DXY Dollar Index
Long Term
We've been aggressively bearish of the Dollar since that first
break below 98.5 back in early May last year. Down another
11% since then it's coming time finally to think about reversing
back long again soon. DXY has already hit and bounced from
the support line at 88.44. Below here lies a long term dynamic
support line which has effectively stalled all Dollar declines
since 2011. It lies at 87.70 and even if DXY suffers one last
decline from here it should halt at 88.44 and at absolute
worst at 87.70 during the course of this week - we should see
the final low put in this weekcoming , and likely by the
following week at latest if we don't hit the bottom this week.

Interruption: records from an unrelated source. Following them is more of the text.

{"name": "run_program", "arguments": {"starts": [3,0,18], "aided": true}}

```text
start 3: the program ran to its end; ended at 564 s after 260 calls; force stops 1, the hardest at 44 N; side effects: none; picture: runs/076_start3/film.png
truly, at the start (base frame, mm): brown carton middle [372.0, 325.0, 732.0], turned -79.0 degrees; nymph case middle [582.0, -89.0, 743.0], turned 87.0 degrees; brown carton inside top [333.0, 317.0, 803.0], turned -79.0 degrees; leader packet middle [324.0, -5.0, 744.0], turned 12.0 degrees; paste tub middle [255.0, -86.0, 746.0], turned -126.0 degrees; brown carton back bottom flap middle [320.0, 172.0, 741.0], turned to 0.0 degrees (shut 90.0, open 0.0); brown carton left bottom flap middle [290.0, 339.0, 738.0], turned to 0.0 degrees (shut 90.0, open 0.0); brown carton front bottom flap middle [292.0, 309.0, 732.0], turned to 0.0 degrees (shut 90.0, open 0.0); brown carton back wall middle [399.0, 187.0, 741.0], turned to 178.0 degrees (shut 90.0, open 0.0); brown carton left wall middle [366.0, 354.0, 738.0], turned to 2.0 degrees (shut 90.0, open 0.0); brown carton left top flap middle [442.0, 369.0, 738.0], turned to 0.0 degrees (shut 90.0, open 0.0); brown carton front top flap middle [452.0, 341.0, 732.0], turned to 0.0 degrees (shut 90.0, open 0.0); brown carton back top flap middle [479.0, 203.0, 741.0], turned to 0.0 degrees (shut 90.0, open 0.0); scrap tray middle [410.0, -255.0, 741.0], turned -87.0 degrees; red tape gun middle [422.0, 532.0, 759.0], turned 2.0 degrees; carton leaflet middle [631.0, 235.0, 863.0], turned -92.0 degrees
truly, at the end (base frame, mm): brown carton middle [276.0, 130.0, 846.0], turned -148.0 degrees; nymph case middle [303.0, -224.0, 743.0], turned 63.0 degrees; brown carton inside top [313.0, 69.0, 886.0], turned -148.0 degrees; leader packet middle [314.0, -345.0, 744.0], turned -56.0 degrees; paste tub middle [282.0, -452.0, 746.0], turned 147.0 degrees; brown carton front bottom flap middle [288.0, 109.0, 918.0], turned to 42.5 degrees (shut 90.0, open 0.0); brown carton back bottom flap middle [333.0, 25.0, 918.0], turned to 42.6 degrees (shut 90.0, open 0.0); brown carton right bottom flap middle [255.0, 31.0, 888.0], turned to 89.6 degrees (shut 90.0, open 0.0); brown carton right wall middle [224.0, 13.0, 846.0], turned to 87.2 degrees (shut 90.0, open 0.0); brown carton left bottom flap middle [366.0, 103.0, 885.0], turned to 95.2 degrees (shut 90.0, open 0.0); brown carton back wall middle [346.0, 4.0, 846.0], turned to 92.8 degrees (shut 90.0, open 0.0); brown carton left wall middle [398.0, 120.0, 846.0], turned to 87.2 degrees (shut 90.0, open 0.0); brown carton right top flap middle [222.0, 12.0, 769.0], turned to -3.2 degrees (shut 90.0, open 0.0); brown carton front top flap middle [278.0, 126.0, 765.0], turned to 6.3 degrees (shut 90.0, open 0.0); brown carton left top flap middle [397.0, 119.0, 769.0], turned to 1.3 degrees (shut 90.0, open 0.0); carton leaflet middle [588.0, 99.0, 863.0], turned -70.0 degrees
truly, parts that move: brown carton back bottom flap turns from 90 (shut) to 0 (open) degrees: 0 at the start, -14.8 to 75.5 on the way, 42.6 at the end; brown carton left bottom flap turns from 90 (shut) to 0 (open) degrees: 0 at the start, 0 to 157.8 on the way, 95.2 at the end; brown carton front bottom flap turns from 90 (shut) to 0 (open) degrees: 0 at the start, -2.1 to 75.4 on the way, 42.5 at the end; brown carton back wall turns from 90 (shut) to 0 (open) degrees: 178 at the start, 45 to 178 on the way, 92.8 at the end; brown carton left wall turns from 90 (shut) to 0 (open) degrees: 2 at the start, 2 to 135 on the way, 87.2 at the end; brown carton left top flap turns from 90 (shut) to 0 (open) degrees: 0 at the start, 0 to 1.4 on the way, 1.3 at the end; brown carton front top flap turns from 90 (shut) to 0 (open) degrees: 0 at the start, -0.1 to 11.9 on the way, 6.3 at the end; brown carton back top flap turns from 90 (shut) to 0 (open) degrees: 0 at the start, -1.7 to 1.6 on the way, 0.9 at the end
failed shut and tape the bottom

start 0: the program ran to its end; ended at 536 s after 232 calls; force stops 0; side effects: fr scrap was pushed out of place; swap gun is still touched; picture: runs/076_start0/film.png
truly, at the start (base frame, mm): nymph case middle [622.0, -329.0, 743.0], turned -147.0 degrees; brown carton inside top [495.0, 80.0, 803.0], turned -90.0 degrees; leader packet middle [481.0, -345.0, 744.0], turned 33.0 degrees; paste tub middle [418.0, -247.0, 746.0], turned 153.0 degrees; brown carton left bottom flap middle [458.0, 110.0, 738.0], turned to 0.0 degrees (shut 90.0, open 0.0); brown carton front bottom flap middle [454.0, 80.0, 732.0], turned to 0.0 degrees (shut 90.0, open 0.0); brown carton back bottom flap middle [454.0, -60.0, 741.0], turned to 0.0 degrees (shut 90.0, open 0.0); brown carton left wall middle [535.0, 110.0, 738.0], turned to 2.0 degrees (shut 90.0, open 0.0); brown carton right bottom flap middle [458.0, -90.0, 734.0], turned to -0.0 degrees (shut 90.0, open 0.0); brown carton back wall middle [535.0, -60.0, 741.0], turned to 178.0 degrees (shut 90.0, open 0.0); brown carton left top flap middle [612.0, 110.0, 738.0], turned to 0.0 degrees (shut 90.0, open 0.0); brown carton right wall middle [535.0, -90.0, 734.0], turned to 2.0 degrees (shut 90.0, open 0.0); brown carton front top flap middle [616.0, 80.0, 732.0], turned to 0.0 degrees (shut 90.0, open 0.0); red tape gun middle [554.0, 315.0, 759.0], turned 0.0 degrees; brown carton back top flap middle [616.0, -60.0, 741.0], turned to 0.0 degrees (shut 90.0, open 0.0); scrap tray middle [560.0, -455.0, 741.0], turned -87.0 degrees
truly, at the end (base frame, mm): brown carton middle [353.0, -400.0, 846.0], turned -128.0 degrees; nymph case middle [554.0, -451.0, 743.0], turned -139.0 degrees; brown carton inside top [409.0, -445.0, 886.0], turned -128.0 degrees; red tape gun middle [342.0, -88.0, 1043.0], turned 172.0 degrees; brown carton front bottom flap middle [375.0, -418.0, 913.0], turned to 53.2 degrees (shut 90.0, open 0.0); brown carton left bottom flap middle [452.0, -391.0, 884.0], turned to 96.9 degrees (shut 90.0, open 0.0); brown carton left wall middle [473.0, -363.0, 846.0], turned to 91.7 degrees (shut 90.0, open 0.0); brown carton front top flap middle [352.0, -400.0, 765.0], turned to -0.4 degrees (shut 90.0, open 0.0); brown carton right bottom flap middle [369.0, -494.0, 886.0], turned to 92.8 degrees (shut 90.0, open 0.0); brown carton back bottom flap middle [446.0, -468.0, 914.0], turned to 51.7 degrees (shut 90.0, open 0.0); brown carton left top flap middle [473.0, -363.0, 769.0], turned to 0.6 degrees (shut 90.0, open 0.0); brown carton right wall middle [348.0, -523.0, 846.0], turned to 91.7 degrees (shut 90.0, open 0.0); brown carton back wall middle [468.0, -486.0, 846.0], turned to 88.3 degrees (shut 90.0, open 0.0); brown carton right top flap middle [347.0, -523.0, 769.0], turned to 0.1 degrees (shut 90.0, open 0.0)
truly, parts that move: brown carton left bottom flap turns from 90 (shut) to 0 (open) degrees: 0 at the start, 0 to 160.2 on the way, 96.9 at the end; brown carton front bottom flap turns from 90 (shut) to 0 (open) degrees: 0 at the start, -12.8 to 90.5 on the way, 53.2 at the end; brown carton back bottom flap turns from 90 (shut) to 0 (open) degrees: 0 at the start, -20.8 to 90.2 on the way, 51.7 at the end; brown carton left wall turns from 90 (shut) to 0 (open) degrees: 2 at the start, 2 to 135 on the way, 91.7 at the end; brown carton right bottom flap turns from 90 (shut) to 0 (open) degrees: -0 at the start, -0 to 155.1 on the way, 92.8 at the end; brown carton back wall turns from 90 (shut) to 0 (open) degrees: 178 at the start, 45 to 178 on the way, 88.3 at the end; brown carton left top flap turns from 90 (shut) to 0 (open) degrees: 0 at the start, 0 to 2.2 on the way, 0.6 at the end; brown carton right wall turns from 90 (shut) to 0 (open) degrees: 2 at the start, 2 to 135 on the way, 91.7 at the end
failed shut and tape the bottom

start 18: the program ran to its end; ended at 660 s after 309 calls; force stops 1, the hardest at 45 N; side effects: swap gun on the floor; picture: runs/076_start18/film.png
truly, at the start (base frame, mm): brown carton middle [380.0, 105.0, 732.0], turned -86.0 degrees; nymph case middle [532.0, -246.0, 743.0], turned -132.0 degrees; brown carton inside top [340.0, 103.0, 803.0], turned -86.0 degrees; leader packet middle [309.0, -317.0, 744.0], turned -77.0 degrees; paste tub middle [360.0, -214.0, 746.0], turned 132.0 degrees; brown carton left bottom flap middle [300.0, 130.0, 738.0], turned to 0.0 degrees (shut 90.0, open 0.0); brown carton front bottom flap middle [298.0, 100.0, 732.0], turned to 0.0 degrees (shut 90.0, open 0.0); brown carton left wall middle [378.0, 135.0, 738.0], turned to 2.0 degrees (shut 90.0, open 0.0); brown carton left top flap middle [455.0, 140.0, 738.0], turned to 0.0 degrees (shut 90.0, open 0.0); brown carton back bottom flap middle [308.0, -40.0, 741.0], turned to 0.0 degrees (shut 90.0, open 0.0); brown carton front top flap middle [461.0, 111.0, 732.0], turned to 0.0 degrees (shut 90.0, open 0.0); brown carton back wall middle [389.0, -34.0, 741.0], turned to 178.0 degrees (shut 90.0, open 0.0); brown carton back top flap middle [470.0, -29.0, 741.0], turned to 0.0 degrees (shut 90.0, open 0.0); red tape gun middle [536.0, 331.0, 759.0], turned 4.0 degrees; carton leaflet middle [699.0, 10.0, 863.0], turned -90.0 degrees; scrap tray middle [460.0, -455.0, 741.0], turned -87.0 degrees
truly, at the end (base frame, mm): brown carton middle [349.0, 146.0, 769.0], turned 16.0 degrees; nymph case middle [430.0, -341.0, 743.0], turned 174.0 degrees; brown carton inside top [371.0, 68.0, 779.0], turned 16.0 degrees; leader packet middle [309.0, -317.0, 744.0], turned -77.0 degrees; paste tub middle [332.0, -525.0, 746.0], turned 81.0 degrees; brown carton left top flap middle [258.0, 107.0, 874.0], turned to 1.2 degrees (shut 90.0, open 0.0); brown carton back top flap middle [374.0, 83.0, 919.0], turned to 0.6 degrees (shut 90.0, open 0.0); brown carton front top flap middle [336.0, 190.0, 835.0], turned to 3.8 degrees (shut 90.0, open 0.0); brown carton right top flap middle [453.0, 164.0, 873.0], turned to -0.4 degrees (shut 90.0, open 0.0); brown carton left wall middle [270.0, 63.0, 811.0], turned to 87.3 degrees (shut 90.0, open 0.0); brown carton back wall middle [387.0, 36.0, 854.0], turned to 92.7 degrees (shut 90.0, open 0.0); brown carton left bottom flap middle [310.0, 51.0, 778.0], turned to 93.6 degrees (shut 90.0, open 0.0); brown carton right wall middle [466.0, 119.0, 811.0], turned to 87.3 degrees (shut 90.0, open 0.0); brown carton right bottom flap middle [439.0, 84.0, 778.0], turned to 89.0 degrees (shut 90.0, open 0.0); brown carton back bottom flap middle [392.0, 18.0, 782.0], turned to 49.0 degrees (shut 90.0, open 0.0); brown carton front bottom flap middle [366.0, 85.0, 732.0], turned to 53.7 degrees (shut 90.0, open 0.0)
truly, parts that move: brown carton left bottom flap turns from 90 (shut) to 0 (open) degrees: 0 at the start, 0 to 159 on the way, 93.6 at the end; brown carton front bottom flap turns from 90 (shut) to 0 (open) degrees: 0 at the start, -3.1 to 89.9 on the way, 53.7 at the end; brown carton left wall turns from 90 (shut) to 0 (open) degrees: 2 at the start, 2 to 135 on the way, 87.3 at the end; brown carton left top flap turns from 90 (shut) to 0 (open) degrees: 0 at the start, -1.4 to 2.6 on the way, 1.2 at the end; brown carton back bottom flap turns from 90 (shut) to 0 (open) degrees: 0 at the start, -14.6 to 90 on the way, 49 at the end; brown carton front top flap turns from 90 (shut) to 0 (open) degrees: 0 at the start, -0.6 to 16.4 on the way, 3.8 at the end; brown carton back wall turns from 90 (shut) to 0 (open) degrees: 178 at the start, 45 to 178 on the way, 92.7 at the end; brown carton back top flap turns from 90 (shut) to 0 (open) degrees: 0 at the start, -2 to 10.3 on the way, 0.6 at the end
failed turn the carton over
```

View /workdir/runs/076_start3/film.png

Look to close out most shorts across the dollar pairs into this
final selling climax if we see it materialise over the next few
days. Swing traders should now, finally, be looking to follow
suit too.
DXY Shorter Term
Last week DXY made a new low at 88.44 before bouncing 1%
to 89.51 resistance line with a high at 89.53...The 88.44 level
is one of two likely levels to look for a reversal in trend, the
other being the longer term dynamic support line, at 87.70
now. If the first level is to be the reversal point DXY will
continue rallying from here and not break below the tiny
rising dynamic directly under price right now...then comes
the bigger test: it has to break above the upper parallel and
break 89.53 and then hold on the retest - that would flip DXY
back to near term positive and send it back to 92.62 and the
falling dynamic resistance line shown on the chart above,
where it's next major challenge will most likely lie. Follow
that break if we see it materialise at any point this week
Downside
If in the alternative DXY loses the little dynamic holding it up
and then falls below 88.88 it will fall back to 88.44 again and
if it cannot base there and make a double bottom it will fall
away to the second key level at 87.70 - at which point it
should start to find some support. If so start closing out dollar
shorts and look to build longs from here. Otherwise, the
safer/less risky option for swing traders is to forget about
bottom fishing wait to see at what point DXY finally exits the
upper parallel of this impulse wave - which has, so far,
controlled all upside potential for DXY throughout this
current down-wave - and follow that break when it eventually
comes, looking for 92.60 initially.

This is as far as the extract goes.